Рассудите теперь, как легко было королю закрепить свое преимущество – для этого надо было лишь следовать названным правилам и обеспечить безопасность союзникам: многочисленные, но слабые, в страхе кто перед Церковью, кто перед венецианцами, они вынуждены были искать его покровительства; он же мог бы через них обезопасить себя от тех, кто еще оставался в силе. И однако, не успел он войти в Милан, как предпринял обратное: помог папе Александру захватить Романью. И не заметил, что этим самым подрывает свое могущество, отталкивает союзников и тех, кто вверился его покровительству, и к тому же значительно укрепляет светскую власть папства, которое и без того крепко властью духовной. Совершив первую ошибку, он вынужден был дальше идти тем же путем, так что ему пришлось самому явиться в Италию, чтобы обуздать честолюбие Александра и не дать ему завладеть Тосканой. Но Людовику как будто мало было того, что он усилил Церковь и оттолкнул союзников: домогаясь Неаполитанского королевства, он разделил его с королем Испании, то есть призвал в Италию, где сам был властелином, равного по силе соперника, как видно, затем, чтобы недовольным и честолюбцам было у кого искать прибежища. Изгнав короля, который мог стать его данником, он призвал в королевство государя, который мог изгнать его самого.
Поистине страсть к завоеваниям – дело естественное и обычное; и тех, кто учитывает при этом свои возможности, все одобрят или же никто не осудит; но достойную осуждения ошибку совершает тот, кто не учитывает своих возможностей и стремится к завоеваниям какой угодно ценой. Франции стоило бы попытаться овладеть Неаполем, если бы она могла сделать это своими силами, но она не должна была добиваться его ценой раздела. Если раздел Ломбардии с венецианцами еще можно оправдать тем, что он позволил королю утвердиться в Италии, то этот второй раздел достоин лишь осуждения, ибо не может быть оправдан подобной необходимостью.

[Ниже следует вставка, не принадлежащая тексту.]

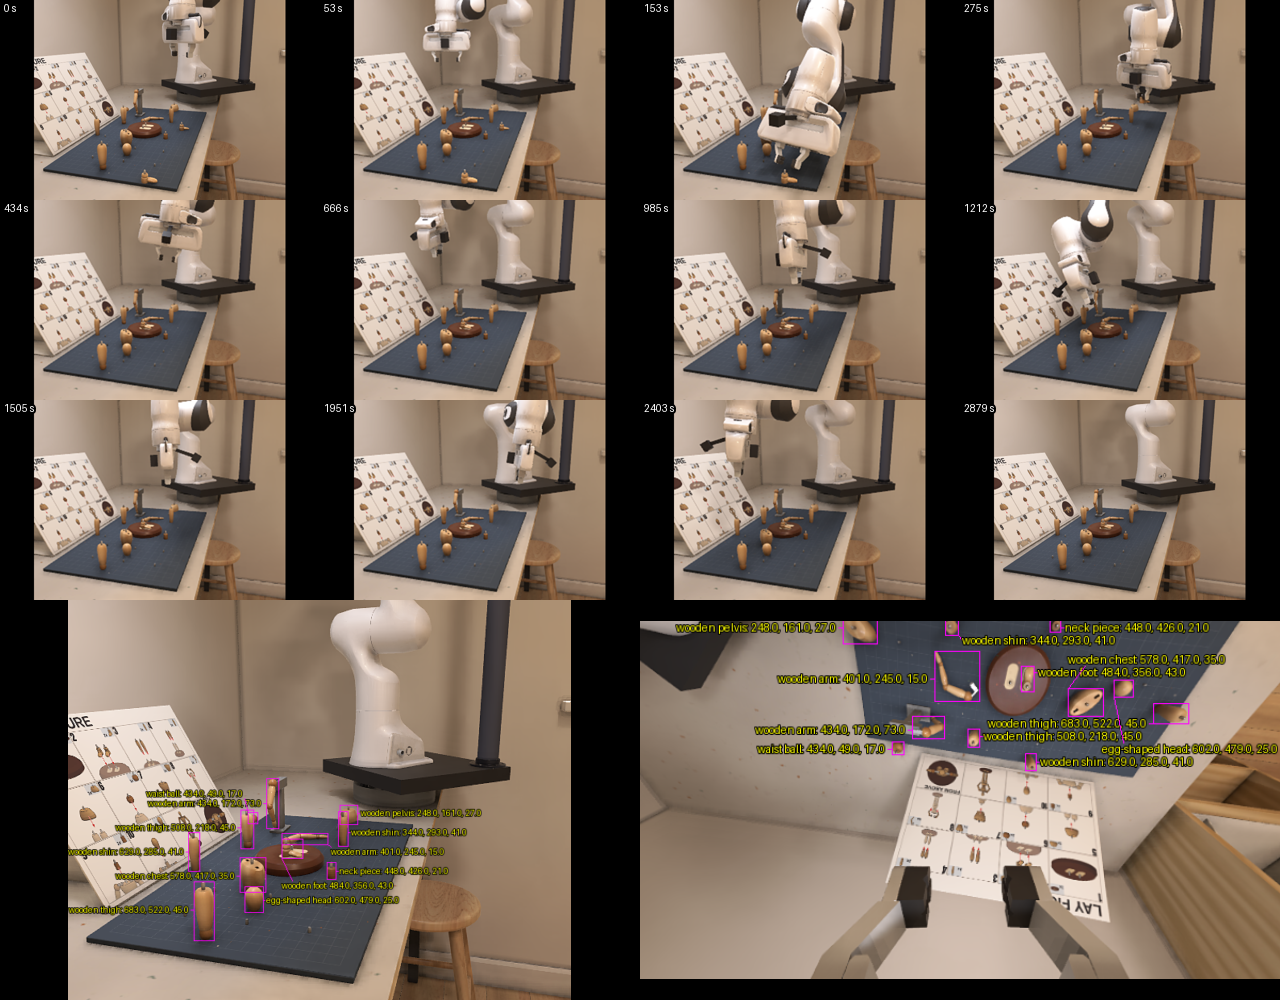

Итак, Людовик совершил общим счетом пять ошибок: изгнал мелких правителей, помог усилению сильного государя внутри Италии, призвал в нее чужеземца, равного себе могуществом, не переселился в Италию, не учредил там колоний.
Эти пять ошибок могли бы оказаться не столь уж пагубными при его жизни, если бы он не совершил шестую: не посягнул на венецианские владения. Венеции следовало дать острастку до того, как он помог усилению Церкви и призвал испанцев, но, совершив обе эти ошибки, нельзя было допускать разгрома Венеции. Оставаясь могущественной, она удерживала бы других от захвата Ломбардии – как потому, что сама имела на нее виды, так и потому, что никто не захотел бы вступать в войну с Францией за то, чтобы Ломбардия досталась Венеции, а воевать с Францией и Венецией одновременно ни у кого не хватило бы духу. Если же мне возразят, что Людовик уступил Романью Александру, а Неаполь – испанскому королю, дабы избежать войны, я отвечу прежними доводами, а именно: что нельзя попустительствовать беспорядку ради того, чтобы избежать войны, ибо войны не избежишь, а преимущество в войне утратишь. Если же мне заметят, что король был связан обещанием папе в обмен на расторжение королевского брака и кардинальскую шапку архиепископу Руанскому помочь захватить Романью, я отвечу на это в той главе, где речь пойдет об обещаниях государей и о том, каким образом следует их исполнять.